Dass man als Mensch und Konsument auf Plakaten, im Netz, bei Whatsapp und anderswo allüberall von Daumenhochhaltern und Breitgrinsekatzen umgeben ist, hat damit zu tun, dass sich die Gesellschaft mehr und mehr der Bildschirmwischkultur (BWK) angleicht. Es wird gepostet und gepost auf Teufel komm raus. Zwar hat die BWK durchaus auch positive Eigenschaften, was aber nichts daran ändert, dass Musk in sich die negativen Eigenheiten der BWK mit den negativen Eigenheiten eines superreichen Großkotzes vereinbart. Elon Musk und sein ihm untergebener Vorgesetzter stehen gleichsam idealtypisch für vieles, was im 21. Jahrhundert schiefläuft. Javier Milei gesellt sich als Gesinnungskamerad aus dem Süden gerne zu ihnen. Dass Alice von den AfD-Blaumiesen diese Sonnenbrillen-Machos ebenfalls gut findet, ist bezeichnend, auch wenn sie eher der Typ Laubsäge als Kettensäge ist. Übrigens finde ich, ohne Dackelfreunde in irgendeiner Art provozieren oder gar beleidigen zu wollen, dass zu Frau Weidel ein schwarzbrauner Glatthaardackel passen würde, der im Winter ein Berchtesgadener Trachtenjäckchen aus Goretex trägt. Dackel laufen gut auf Insta.

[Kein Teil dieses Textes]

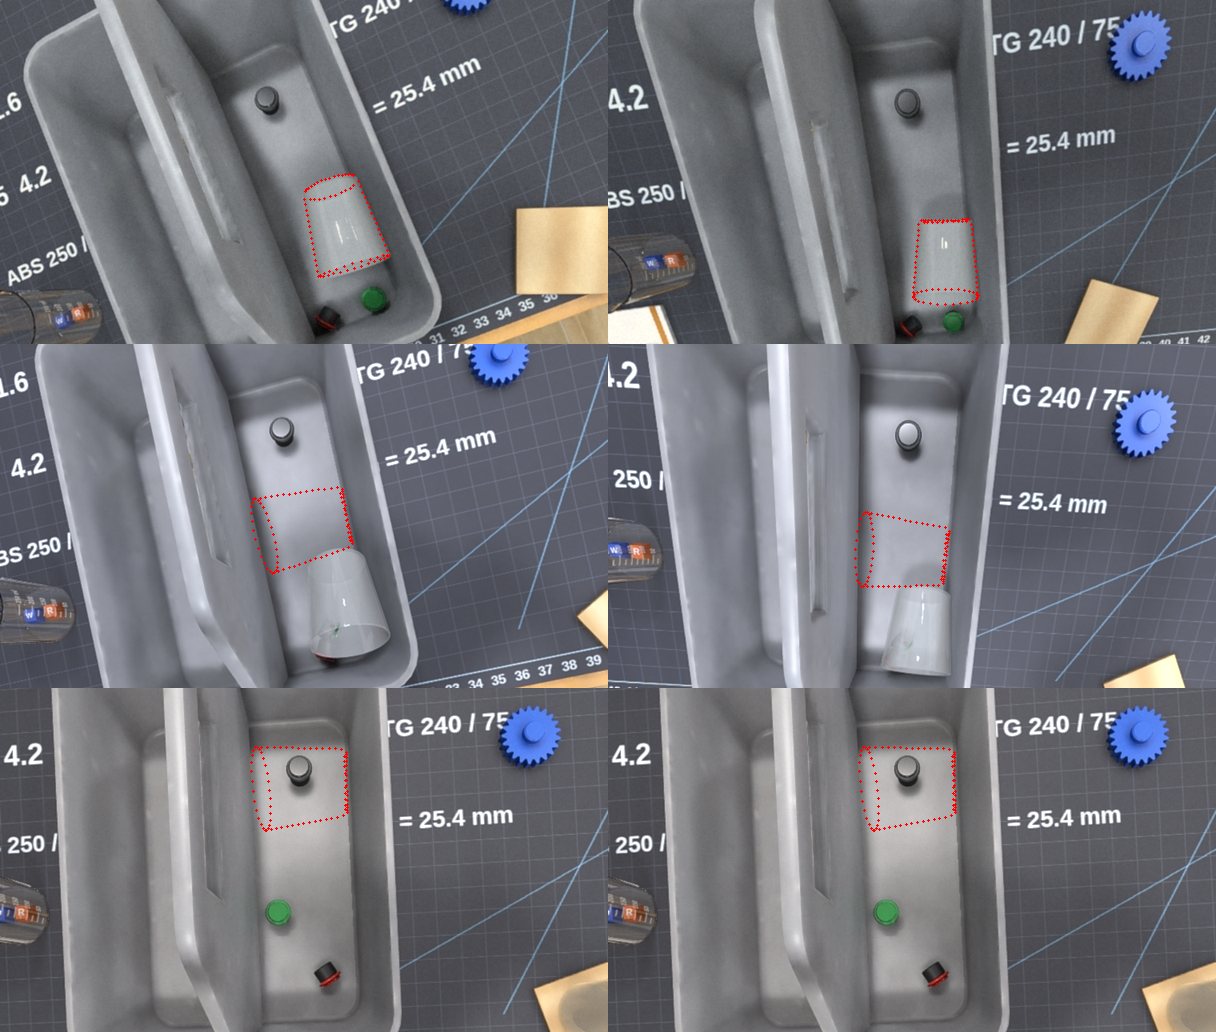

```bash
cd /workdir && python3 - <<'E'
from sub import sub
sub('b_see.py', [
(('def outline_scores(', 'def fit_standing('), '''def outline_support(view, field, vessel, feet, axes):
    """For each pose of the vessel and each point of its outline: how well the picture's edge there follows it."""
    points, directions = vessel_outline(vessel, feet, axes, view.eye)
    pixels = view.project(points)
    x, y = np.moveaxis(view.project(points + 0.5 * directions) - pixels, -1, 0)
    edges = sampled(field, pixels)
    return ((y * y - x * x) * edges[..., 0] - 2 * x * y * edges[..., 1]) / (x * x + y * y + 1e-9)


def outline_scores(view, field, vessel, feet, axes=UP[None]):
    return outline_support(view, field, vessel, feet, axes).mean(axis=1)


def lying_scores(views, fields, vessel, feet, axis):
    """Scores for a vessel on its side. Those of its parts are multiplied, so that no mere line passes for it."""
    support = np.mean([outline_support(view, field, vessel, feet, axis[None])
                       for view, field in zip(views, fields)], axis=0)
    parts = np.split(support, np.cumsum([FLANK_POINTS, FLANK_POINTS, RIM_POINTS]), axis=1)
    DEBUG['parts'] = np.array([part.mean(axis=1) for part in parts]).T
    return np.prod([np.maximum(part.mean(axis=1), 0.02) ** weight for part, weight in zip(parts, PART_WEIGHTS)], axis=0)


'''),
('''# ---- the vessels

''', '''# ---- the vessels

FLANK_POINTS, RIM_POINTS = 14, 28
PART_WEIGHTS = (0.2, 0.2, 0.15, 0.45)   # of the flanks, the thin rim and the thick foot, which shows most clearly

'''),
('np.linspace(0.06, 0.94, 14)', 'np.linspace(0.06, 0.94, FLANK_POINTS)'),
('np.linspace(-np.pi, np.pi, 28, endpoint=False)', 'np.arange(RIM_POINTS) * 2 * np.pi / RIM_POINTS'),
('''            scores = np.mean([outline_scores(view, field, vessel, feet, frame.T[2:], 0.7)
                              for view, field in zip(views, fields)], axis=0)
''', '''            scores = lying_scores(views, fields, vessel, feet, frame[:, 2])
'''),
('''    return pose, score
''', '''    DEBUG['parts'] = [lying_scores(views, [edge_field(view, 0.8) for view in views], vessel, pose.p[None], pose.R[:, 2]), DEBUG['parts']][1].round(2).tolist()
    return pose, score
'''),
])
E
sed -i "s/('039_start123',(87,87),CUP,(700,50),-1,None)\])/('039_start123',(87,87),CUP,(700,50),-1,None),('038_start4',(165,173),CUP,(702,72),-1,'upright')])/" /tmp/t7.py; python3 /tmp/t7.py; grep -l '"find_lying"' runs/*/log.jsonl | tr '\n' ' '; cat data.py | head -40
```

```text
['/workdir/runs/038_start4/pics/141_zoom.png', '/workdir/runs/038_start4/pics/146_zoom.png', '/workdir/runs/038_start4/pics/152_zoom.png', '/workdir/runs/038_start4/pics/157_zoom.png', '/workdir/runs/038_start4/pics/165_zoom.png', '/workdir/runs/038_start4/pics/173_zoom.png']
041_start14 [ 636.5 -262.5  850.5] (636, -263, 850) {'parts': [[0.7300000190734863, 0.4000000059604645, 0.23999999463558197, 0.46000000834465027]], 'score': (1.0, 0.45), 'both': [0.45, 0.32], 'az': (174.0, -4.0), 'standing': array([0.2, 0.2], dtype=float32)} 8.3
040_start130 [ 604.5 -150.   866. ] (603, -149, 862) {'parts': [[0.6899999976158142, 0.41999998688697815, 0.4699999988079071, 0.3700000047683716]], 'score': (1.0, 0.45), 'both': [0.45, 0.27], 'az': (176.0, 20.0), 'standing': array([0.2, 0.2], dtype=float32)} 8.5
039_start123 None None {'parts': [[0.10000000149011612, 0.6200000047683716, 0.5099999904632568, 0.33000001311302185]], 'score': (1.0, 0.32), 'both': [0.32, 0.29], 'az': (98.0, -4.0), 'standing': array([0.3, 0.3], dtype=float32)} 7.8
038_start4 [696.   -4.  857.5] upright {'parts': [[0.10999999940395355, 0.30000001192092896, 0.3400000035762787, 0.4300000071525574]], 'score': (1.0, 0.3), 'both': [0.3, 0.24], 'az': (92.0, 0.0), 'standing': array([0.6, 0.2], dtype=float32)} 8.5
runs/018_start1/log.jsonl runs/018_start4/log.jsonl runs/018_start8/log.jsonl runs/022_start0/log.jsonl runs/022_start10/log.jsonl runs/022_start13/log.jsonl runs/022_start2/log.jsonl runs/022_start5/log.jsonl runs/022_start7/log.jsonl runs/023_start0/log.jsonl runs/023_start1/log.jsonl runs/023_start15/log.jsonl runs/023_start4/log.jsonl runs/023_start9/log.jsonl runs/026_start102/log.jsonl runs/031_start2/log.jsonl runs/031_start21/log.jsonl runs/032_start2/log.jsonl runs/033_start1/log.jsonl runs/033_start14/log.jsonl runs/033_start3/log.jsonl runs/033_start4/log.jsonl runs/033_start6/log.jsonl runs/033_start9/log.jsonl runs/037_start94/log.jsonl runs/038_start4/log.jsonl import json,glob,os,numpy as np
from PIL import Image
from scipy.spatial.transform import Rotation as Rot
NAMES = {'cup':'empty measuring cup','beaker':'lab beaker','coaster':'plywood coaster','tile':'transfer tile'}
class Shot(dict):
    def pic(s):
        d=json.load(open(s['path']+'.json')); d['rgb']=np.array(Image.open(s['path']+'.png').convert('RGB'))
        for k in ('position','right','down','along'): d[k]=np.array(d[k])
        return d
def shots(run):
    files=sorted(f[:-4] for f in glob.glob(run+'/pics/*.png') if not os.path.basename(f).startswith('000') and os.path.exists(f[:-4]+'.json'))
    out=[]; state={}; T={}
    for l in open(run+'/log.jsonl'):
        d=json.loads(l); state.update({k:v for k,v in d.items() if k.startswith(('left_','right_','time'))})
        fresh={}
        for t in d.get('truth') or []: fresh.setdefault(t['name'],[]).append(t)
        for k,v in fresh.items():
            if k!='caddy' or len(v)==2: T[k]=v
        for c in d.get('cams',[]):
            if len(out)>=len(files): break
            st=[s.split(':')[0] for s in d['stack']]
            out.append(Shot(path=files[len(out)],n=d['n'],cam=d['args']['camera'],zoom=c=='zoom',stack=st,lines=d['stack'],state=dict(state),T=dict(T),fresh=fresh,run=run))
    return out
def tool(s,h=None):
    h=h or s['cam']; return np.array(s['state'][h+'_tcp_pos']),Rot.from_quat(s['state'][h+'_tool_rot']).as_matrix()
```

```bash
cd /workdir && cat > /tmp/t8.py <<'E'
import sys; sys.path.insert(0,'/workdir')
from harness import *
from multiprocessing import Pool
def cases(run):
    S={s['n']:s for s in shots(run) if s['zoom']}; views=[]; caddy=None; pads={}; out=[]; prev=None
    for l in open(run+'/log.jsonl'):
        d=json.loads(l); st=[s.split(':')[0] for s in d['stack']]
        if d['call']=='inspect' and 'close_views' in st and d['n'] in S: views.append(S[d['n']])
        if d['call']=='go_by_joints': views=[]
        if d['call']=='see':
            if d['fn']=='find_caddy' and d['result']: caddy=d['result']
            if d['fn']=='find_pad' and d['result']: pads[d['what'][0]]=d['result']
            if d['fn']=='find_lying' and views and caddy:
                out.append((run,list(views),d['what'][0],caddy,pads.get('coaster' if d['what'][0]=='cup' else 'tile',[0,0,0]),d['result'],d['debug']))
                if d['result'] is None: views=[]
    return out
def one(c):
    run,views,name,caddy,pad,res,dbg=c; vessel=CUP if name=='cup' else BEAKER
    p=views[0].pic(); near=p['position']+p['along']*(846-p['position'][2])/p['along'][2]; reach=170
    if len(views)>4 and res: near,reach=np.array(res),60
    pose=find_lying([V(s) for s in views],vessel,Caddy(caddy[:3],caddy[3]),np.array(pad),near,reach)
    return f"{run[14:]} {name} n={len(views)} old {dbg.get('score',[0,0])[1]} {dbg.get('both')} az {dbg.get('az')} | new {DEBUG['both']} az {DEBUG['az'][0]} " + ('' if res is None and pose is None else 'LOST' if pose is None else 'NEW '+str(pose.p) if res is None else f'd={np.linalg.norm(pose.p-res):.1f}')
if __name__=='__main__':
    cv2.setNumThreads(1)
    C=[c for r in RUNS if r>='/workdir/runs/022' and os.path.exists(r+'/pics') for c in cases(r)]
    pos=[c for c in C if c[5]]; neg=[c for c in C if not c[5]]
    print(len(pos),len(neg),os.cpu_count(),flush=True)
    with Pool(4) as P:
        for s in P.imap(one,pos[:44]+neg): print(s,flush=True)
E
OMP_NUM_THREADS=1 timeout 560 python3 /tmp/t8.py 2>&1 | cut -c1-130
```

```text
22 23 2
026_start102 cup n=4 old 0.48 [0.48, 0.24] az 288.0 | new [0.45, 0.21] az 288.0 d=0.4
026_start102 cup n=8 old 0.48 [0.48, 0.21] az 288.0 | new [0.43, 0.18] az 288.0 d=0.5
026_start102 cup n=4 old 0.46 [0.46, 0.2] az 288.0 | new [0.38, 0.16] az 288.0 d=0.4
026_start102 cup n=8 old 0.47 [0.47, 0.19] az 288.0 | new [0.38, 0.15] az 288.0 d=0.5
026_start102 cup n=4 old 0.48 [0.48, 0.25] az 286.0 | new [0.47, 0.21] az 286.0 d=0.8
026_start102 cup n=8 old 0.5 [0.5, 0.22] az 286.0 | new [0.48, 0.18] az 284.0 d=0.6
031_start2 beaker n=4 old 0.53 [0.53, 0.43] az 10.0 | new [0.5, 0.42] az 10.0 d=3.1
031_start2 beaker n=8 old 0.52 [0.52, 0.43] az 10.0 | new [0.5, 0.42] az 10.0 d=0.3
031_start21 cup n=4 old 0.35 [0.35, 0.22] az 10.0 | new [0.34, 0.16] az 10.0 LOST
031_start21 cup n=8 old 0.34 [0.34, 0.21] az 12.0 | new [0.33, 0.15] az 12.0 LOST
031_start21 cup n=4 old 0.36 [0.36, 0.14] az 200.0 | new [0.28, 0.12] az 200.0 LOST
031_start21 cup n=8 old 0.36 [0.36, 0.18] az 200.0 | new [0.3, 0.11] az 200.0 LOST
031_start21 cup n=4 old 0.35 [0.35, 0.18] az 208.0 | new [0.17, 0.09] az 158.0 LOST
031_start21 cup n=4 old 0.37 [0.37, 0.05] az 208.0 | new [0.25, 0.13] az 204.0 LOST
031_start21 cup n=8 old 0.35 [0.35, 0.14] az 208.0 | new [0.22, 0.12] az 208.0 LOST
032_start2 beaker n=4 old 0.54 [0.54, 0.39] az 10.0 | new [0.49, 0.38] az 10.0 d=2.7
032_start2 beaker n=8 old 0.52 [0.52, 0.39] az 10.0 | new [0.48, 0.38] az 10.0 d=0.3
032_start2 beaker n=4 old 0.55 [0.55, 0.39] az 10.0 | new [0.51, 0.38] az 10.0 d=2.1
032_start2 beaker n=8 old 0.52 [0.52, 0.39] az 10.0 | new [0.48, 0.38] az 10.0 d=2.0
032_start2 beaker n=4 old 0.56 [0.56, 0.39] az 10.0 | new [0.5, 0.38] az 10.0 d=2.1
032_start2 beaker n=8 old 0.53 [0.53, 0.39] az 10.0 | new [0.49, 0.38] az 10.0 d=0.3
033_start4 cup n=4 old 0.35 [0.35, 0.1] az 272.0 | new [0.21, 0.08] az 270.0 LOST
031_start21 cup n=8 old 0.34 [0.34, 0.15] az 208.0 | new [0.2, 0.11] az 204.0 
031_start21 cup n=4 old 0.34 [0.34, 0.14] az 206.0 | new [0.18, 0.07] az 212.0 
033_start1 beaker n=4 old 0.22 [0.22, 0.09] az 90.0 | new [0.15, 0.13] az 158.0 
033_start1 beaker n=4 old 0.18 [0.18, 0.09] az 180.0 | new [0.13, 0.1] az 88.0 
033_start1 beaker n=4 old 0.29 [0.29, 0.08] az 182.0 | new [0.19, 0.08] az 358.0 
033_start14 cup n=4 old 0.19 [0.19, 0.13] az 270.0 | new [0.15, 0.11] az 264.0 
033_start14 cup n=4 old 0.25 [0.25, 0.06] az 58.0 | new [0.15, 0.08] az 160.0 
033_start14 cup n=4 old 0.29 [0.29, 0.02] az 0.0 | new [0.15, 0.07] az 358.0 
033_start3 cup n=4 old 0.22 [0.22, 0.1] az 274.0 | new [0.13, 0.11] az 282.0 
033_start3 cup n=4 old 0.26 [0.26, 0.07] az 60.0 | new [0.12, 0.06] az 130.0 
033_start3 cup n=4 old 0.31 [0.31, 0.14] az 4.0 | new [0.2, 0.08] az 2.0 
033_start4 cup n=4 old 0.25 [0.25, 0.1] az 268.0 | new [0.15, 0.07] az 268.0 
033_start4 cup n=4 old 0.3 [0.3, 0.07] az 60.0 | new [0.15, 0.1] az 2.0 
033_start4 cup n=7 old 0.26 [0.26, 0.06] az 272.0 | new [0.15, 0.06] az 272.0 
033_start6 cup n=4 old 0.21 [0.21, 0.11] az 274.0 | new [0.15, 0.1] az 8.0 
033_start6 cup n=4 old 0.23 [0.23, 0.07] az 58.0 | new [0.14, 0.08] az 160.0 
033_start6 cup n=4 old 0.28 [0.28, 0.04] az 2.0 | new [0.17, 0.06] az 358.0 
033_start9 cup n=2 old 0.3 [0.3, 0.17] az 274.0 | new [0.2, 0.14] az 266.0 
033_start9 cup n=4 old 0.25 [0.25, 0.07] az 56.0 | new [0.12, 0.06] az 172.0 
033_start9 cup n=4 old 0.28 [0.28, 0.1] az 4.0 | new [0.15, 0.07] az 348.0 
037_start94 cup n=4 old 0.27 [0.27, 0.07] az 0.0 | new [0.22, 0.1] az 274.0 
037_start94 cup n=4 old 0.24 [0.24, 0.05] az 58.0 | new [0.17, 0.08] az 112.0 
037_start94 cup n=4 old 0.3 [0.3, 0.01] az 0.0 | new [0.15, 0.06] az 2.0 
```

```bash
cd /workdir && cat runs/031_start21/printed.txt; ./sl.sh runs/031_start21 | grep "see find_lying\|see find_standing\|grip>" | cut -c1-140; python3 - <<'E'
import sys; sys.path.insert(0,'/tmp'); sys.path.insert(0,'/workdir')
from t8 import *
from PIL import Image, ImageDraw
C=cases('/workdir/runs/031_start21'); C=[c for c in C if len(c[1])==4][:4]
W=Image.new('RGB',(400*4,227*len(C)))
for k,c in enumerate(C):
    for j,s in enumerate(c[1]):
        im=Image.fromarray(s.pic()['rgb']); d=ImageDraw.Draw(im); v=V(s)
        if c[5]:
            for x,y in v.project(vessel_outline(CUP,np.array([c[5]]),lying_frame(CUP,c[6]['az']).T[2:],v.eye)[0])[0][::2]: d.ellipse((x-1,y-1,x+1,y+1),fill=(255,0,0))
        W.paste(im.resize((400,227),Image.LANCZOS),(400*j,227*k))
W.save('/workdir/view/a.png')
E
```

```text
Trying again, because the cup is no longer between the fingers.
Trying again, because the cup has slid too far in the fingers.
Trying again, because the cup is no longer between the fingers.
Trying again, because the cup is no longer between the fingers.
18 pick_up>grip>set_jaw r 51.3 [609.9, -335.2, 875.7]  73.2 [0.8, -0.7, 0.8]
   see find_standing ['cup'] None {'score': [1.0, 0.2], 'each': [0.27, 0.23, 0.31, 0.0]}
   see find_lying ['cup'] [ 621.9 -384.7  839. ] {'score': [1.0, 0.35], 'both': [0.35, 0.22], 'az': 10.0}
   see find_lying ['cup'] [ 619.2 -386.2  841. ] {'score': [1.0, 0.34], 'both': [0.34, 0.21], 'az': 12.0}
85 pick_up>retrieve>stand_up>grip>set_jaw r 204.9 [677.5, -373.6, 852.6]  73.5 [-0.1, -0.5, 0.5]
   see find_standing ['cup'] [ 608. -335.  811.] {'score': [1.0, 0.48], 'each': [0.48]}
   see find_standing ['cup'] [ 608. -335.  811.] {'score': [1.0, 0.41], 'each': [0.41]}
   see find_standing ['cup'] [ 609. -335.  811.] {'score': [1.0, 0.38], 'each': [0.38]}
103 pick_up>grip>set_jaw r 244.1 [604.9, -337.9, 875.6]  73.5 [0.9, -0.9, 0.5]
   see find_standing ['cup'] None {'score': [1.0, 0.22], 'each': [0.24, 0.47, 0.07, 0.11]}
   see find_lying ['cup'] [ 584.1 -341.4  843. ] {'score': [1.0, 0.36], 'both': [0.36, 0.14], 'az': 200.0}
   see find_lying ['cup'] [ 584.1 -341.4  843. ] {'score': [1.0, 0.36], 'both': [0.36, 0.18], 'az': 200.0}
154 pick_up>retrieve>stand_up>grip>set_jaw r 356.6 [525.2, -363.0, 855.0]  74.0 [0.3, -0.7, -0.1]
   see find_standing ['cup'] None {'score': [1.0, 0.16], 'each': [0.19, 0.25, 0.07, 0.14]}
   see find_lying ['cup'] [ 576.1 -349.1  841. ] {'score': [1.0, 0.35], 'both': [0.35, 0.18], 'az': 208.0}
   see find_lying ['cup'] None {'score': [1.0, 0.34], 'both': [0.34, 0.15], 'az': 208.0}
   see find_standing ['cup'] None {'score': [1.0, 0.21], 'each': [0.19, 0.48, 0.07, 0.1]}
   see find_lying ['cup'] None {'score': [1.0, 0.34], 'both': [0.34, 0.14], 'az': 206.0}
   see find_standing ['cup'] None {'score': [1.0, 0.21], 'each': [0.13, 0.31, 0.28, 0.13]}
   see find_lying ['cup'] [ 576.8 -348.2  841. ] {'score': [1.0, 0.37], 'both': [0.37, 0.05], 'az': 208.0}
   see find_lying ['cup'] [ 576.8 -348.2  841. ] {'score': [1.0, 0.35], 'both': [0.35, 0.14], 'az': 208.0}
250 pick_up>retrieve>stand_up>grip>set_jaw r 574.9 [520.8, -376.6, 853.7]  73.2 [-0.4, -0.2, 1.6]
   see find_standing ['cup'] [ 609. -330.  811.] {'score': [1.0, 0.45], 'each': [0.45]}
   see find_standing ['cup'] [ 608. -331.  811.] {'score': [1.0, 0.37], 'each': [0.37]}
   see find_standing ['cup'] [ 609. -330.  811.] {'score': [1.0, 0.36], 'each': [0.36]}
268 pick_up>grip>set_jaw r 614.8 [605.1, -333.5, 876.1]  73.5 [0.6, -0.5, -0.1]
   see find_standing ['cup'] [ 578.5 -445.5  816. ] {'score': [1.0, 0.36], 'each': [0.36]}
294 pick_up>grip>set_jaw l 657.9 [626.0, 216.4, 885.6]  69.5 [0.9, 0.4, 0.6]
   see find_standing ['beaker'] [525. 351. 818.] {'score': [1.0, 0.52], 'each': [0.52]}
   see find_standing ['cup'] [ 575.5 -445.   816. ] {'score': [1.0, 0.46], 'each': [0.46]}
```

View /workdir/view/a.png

Phänomenologisch jedenfalls hat den Menschen im öffentlichen Raum in den letzten paar Jahren nichts so sehr verändert wie die stets griffbereite Kamera im Telefon. Dass einer wie Musk auf Bühnen mit zu kurzem T-Shirt herumhüpft, als sei er vom Veitstanz befallen, liegt ja nicht daran, dass er wirklich unter Chorea Huntington leidet. Er macht nach, was er in Videos oder Tiktok-Filmchen sieht, und weil er Musk ist, macht er’s dann auch wieder vor: aufgerissener Mund, hochgereckte Arme, Tanzbewegungen, Handherzchen (Letzteres macht Musk eher nicht). Ähnliches sieht man täglich an der Mariensäule, dem Marktplatz oder irgendeinem anderen Instaspot. Ich posiere, also bin ich.

Klar, ich weiß schon: In der Postpostmoderne wollen alle ihre aus Andy Warhols Moderne stammenden 15 Minuten der Berühmtheit so lange ausdehnen, wie sie nur Speicherplatz haben. Und der ist in der Cloud unendlich. Schöne neue Welt.